Eventually I found the theatre. And along the way I noticed that I had a text saying that my luggage that once was lost has now been found (hallelujah!) And would be found in my hotel soon. The text was time-stamped at 5:55PM on Dec 27. Wait. That's not right! It can't be that late. Can it? Must be that confused phone again...

Gradually it dawned on me that, yes, it was 12 hours later than I thought it was. Either I had been abducted by aliens and had missing time or my body had sopped up some of that 32 hours of sensory deprivation time I had expended in the skies over the northern hemisphere over the past few days.

I finished my exploring of time and St. Petersburg and managed to find my way back to the Grand Hotel Europe. I had a vodka or four in the bar and went to bed. That, at least, I could find.

Today (I think it's today) I woke up in time for breakfast. Well, the front desk called to let me know my luggage was there so that woke me up. Same thing.

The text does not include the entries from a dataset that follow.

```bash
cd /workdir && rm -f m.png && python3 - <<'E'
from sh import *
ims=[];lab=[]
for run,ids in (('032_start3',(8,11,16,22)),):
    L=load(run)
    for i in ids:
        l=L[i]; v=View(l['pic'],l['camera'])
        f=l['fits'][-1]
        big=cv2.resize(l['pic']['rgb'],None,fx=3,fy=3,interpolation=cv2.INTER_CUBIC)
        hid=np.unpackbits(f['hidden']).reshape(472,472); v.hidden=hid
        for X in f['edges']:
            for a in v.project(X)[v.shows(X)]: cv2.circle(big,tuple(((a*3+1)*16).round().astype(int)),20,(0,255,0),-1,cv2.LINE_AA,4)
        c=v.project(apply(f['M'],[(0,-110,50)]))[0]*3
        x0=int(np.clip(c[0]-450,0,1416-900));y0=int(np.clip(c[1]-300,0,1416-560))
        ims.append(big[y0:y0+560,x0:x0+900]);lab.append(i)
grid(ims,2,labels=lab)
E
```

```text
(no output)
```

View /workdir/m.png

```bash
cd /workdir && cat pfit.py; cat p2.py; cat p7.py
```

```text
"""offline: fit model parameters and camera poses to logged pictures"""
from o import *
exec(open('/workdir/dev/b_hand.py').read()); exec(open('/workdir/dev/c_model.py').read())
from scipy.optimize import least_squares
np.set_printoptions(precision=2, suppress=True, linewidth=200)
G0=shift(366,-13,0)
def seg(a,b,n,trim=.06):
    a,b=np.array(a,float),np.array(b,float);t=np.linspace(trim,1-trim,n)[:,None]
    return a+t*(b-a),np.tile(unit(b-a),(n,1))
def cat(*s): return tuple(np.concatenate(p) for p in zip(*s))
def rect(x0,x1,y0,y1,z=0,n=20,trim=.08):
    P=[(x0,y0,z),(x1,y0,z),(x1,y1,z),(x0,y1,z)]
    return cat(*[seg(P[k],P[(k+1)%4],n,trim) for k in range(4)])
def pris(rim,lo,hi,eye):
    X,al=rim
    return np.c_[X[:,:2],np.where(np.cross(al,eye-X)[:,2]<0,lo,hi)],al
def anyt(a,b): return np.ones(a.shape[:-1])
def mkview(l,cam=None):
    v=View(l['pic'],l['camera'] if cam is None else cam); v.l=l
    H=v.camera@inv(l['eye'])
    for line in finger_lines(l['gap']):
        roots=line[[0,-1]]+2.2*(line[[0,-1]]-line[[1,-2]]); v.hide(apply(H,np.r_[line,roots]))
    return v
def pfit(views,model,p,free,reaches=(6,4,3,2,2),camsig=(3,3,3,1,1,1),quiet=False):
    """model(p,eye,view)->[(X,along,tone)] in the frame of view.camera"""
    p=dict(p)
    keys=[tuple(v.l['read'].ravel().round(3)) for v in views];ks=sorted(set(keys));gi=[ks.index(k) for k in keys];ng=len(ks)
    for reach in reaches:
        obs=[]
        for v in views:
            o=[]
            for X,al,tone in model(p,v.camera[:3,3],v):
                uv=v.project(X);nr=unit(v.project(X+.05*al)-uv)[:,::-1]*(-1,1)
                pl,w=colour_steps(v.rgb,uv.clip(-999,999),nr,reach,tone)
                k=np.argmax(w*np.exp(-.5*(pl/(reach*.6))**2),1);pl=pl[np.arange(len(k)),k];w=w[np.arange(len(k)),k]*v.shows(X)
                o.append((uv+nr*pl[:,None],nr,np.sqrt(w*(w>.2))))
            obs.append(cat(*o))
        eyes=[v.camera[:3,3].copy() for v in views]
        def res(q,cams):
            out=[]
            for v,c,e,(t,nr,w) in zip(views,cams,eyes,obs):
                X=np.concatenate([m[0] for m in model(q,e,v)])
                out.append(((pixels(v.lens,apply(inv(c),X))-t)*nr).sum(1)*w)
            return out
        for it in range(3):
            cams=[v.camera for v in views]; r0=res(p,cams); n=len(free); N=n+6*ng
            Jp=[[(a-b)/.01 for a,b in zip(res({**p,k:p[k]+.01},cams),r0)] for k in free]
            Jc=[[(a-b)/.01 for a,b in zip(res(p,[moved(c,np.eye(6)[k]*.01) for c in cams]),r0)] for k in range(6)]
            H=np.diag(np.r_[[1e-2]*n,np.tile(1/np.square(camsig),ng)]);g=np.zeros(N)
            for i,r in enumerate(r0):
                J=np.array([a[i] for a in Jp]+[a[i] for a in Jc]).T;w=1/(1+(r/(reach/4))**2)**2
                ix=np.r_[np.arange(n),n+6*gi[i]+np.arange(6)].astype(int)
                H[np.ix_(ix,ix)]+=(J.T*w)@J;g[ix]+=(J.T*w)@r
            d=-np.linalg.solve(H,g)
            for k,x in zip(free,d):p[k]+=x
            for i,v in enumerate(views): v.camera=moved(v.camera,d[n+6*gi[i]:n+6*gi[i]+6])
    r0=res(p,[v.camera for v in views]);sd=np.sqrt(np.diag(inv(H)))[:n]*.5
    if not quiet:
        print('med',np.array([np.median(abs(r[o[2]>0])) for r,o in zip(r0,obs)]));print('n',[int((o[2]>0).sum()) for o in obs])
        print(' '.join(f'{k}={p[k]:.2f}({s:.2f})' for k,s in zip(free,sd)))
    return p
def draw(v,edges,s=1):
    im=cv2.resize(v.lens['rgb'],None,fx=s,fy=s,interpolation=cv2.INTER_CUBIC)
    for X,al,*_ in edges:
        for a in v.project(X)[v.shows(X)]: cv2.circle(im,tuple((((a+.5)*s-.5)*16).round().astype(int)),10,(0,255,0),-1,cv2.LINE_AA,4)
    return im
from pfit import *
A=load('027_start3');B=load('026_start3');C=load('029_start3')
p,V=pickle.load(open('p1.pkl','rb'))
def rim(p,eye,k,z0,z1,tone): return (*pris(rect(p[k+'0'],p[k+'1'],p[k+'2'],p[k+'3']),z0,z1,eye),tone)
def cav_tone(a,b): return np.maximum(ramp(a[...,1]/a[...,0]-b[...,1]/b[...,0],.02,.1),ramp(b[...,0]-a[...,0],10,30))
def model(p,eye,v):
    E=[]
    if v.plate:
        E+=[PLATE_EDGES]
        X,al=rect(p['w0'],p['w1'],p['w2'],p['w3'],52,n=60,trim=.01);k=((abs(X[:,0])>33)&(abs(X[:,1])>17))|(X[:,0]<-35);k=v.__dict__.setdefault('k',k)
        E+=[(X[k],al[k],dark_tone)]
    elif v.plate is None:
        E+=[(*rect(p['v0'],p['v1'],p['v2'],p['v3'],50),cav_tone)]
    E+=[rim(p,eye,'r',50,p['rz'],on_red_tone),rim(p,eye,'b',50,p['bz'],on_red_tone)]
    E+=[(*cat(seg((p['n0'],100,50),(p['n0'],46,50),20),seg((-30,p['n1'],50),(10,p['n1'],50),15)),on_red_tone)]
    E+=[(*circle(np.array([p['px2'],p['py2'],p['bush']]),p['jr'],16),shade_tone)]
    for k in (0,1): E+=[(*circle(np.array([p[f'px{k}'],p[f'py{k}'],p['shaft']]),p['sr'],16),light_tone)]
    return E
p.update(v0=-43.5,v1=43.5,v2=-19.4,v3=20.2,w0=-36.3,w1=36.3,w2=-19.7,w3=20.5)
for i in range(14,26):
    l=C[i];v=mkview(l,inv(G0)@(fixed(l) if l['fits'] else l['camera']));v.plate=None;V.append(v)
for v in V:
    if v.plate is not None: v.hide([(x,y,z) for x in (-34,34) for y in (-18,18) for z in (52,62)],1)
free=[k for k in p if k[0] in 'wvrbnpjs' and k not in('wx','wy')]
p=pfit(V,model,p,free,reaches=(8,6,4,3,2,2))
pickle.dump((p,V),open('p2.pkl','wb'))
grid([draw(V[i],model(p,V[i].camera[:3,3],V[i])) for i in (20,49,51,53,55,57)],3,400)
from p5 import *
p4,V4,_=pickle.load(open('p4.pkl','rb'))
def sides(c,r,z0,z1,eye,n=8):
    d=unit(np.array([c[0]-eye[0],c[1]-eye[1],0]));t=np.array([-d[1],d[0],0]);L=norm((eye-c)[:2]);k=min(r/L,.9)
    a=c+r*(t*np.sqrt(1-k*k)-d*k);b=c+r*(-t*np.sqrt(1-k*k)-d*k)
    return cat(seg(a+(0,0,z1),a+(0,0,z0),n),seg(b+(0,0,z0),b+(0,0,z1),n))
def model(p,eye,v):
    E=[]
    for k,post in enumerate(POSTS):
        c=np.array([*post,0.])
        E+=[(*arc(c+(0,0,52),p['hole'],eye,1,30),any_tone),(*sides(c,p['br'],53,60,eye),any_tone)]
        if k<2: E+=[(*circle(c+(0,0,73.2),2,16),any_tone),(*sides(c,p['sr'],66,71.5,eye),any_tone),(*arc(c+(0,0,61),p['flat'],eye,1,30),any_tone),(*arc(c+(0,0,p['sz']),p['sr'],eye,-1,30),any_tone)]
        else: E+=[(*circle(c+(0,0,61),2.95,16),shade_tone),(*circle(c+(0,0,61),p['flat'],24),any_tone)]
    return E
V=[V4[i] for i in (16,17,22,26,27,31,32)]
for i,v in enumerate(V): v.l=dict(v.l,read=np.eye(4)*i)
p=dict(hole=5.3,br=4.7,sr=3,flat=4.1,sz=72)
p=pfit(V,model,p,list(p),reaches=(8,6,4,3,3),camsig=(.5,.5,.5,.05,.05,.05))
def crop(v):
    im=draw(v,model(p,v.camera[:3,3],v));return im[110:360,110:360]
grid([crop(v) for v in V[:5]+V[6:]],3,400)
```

I got an amazing European breakfast and a change of clothing and asked the maid to come a little later so I could take a shower after eating.

I went out exploring again, reploring? And got lost several times. Sometimes in the same places as yesterday! The good thing about getting relost is you just have to remember what you did the last time to get unlost. Sometimes it even worked. Although I quite frequently got lost again somewhere else. The street I was on tended to restreet itself in an entirely unstreetworthy direction and send me toward some other perplexing destination of its own design. I got lost so often it became my ground state of being.

I saw landmarks. I found the Stroganoff palace, which was just a place on the map yesterday. Just one more palace on the pile. I came upon some places from the other side. Wait. Wasn't I here yesterday? Yes! I came down that street! By that monument! I had lunch there! Well I thought at the time it was lunch. I had been looking for breakfast. Maybe I had dinner. It was good, anyway.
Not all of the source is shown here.